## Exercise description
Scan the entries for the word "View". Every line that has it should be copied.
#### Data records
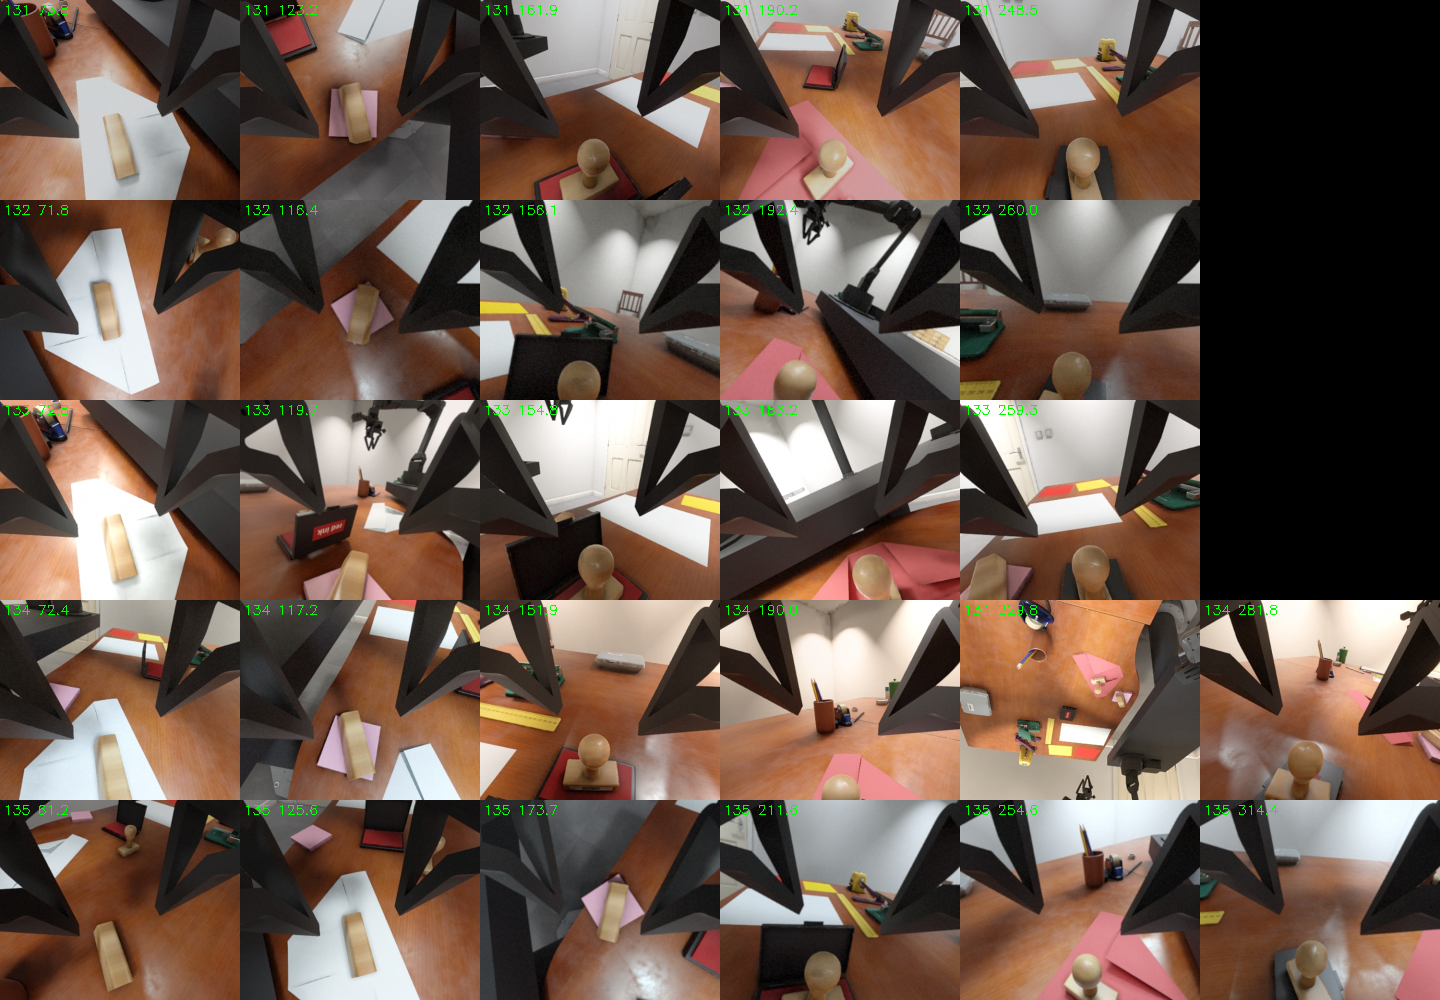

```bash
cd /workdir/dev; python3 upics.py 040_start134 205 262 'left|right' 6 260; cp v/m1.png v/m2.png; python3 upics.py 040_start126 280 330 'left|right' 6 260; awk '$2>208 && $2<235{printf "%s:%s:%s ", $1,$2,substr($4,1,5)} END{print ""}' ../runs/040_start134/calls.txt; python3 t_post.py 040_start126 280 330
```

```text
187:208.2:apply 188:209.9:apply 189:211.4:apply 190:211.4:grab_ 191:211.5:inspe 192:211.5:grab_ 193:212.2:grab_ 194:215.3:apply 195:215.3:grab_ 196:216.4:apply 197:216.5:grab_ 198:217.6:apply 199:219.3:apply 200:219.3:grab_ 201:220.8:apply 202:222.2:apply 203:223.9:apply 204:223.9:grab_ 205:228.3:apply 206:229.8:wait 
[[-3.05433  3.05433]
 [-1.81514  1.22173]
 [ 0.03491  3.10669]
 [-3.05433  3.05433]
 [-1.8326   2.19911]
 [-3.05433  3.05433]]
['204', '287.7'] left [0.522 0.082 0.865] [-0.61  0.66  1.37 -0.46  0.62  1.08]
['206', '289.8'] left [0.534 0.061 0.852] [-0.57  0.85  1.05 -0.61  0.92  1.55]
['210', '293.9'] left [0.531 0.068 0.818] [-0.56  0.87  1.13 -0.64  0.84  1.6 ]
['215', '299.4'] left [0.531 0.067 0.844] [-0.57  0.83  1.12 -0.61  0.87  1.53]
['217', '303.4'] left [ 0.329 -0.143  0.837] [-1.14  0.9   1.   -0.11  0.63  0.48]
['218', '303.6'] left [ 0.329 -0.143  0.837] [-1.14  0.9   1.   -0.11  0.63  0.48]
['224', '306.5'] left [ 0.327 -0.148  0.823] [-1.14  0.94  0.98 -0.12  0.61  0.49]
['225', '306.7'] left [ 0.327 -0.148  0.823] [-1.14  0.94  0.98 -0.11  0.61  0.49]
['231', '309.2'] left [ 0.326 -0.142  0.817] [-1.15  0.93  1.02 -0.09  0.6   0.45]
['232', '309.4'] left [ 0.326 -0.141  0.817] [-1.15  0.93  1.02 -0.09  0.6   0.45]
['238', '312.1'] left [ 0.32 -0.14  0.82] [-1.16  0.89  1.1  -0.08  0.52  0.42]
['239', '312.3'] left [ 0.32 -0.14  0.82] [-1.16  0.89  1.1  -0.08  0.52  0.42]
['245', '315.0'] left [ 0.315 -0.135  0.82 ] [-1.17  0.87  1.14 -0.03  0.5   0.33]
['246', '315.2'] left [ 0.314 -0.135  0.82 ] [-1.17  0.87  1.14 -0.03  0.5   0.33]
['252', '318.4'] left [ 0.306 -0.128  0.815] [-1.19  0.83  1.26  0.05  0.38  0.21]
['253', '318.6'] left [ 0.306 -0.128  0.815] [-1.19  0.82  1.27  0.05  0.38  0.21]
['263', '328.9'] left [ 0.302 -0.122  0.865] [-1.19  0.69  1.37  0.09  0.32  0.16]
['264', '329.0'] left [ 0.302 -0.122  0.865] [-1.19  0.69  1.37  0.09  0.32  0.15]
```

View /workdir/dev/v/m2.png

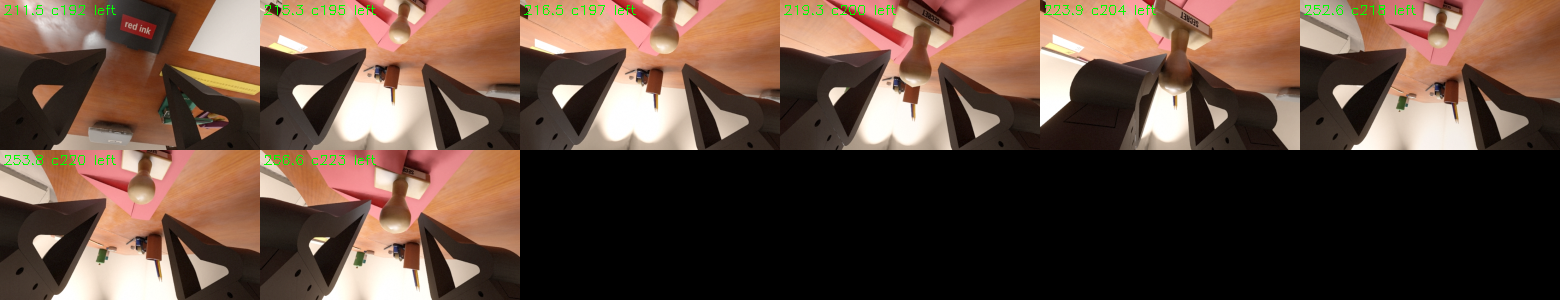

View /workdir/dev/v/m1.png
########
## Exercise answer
View /workdir/dev/v/m2.png
View /workdir/dev/v/m1.png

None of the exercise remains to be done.